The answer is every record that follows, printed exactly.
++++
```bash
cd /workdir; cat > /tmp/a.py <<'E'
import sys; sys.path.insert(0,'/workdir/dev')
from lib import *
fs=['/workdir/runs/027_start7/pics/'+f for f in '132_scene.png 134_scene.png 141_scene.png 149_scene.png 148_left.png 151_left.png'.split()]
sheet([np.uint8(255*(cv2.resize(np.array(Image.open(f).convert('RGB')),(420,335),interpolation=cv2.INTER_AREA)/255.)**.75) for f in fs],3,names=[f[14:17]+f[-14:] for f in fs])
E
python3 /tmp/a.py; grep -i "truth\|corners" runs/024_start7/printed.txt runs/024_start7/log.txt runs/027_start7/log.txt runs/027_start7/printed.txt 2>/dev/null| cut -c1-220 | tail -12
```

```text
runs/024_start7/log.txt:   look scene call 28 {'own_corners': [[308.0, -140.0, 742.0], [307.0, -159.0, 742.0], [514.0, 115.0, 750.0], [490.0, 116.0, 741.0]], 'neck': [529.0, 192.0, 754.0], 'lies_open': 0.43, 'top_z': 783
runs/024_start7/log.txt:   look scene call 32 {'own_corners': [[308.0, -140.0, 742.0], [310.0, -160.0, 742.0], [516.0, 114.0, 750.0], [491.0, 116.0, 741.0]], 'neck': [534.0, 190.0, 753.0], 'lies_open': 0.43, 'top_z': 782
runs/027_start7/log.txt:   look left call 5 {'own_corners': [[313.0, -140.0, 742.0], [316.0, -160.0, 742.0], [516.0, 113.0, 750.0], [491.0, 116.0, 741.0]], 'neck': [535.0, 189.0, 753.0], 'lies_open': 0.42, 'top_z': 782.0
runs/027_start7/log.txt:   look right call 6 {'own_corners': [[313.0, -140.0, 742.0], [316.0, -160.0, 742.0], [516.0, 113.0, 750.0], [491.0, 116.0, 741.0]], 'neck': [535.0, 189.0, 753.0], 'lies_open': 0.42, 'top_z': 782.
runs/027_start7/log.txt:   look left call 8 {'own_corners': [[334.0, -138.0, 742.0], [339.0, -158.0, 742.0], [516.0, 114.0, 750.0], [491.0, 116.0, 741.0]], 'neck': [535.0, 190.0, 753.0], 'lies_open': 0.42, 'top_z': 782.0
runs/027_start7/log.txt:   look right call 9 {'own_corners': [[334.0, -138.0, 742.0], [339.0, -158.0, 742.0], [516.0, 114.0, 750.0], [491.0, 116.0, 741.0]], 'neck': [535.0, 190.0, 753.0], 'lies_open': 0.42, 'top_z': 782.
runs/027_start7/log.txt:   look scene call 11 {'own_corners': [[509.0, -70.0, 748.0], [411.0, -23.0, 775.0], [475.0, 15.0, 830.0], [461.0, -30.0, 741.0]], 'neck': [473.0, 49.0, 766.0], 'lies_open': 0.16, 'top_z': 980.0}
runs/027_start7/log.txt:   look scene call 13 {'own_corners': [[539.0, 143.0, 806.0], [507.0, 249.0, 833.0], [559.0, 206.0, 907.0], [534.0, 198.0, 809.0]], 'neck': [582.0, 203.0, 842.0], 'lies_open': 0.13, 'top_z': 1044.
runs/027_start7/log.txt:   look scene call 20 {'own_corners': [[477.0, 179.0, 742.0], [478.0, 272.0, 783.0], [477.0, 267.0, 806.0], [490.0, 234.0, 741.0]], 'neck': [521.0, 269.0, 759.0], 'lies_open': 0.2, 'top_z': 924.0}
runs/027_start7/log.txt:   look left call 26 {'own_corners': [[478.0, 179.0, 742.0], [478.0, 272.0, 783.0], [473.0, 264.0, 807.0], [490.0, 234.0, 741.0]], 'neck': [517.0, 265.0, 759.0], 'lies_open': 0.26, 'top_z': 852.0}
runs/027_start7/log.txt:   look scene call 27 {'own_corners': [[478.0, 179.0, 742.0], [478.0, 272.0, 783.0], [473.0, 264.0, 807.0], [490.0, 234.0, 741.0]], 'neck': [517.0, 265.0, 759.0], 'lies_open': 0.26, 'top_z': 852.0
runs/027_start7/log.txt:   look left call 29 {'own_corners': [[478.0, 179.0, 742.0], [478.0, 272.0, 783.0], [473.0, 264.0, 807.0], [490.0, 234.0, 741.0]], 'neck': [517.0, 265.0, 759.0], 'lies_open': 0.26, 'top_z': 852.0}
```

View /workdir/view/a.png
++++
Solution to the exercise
```bash
cd /workdir; cat > /tmp/a.py <<'E'
import sys; sys.path.insert(0,'/workdir/dev')
from lib import *
fs=['/workdir/runs/027_start7/pics/'+f for f in '132_scene.png 134_scene.png 141_scene.png 149_scene.png 148_left.png 151_left.png'.split()]
sheet([np.uint8(255*(cv2.resize(np.array(Image.open(f).convert('RGB')),(420,335),interpolation=cv2.INTER_AREA)/255.)**.75) for f in fs],3,names=[f[14:17]+f[-14:] for f in fs])
E
python3 /tmp/a.py; grep -i "truth\|corners" runs/024_start7/printed.txt runs/024_start7/log.txt runs/027_start7/log.txt runs/027_start7/printed.txt 2>/dev/null| cut -c1-220 | tail -12
```

```text
runs/024_start7/log.txt:   look scene call 28 {'own_corners': [[308.0, -140.0, 742.0], [307.0, -159.0, 742.0], [514.0, 115.0, 750.0], [490.0, 116.0, 741.0]], 'neck': [529.0, 192.0, 754.0], 'lies_open': 0.43, 'top_z': 783
runs/024_start7/log.txt:   look scene call 32 {'own_corners': [[308.0, -140.0, 742.0], [310.0, -160.0, 742.0], [516.0, 114.0, 750.0], [491.0, 116.0, 741.0]], 'neck': [534.0, 190.0, 753.0], 'lies_open': 0.43, 'top_z': 782
runs/027_start7/log.txt:   look left call 5 {'own_corners': [[313.0, -140.0, 742.0], [316.0, -160.0, 742.0], [516.0, 113.0, 750.0], [491.0, 116.0, 741.0]], 'neck': [535.0, 189.0, 753.0], 'lies_open': 0.42, 'top_z': 782.0
runs/027_start7/log.txt:   look right call 6 {'own_corners': [[313.0, -140.0, 742.0], [316.0, -160.0, 742.0], [516.0, 113.0, 750.0], [491.0, 116.0, 741.0]], 'neck': [535.0, 189.0, 753.0], 'lies_open': 0.42, 'top_z': 782.
runs/027_start7/log.txt:   look left call 8 {'own_corners': [[334.0, -138.0, 742.0], [339.0, -158.0, 742.0], [516.0, 114.0, 750.0], [491.0, 116.0, 741.0]], 'neck': [535.0, 190.0, 753.0], 'lies_open': 0.42, 'top_z': 782.0
runs/027_start7/log.txt:   look right call 9 {'own_corners': [[334.0, -138.0, 742.0], [339.0, -158.0, 742.0], [516.0, 114.0, 750.0], [491.0, 116.0, 741.0]], 'neck': [535.0, 190.0, 753.0], 'lies_open': 0.42, 'top_z': 782.
runs/027_start7/log.txt:   look scene call 11 {'own_corners': [[509.0, -70.0, 748.0], [411.0, -23.0, 775.0], [475.0, 15.0, 830.0], [461.0, -30.0, 741.0]], 'neck': [473.0, 49.0, 766.0], 'lies_open': 0.16, 'top_z': 980.0}
runs/027_start7/log.txt:   look scene call 13 {'own_corners': [[539.0, 143.0, 806.0], [507.0, 249.0, 833.0], [559.0, 206.0, 907.0], [534.0, 198.0, 809.0]], 'neck': [582.0, 203.0, 842.0], 'lies_open': 0.13, 'top_z': 1044.
runs/027_start7/log.txt:   look scene call 20 {'own_corners': [[477.0, 179.0, 742.0], [478.0, 272.0, 783.0], [477.0, 267.0, 806.0], [490.0, 234.0, 741.0]], 'neck': [521.0, 269.0, 759.0], 'lies_open': 0.2, 'top_z': 924.0}
runs/027_start7/log.txt:   look left call 26 {'own_corners': [[478.0, 179.0, 742.0], [478.0, 272.0, 783.0], [473.0, 264.0, 807.0], [490.0, 234.0, 741.0]], 'neck': [517.0, 265.0, 759.0], 'lies_open': 0.26, 'top_z': 852.0}
runs/027_start7/log.txt:   look scene call 27 {'own_corners': [[478.0, 179.0, 742.0], [478.0, 272.0, 783.0], [473.0, 264.0, 807.0], [490.0, 234.0, 741.0]], 'neck': [517.0, 265.0, 759.0], 'lies_open': 0.26, 'top_z': 852.0
runs/027_start7/log.txt:   look left call 29 {'own_corners': [[478.0, 179.0, 742.0], [478.0, 272.0, 783.0], [473.0, 264.0, 807.0], [490.0, 234.0, 741.0]], 'neck': [517.0, 265.0, 759.0], 'lies_open': 0.26, 'top_z': 852.0}
```

View /workdir/view/a.png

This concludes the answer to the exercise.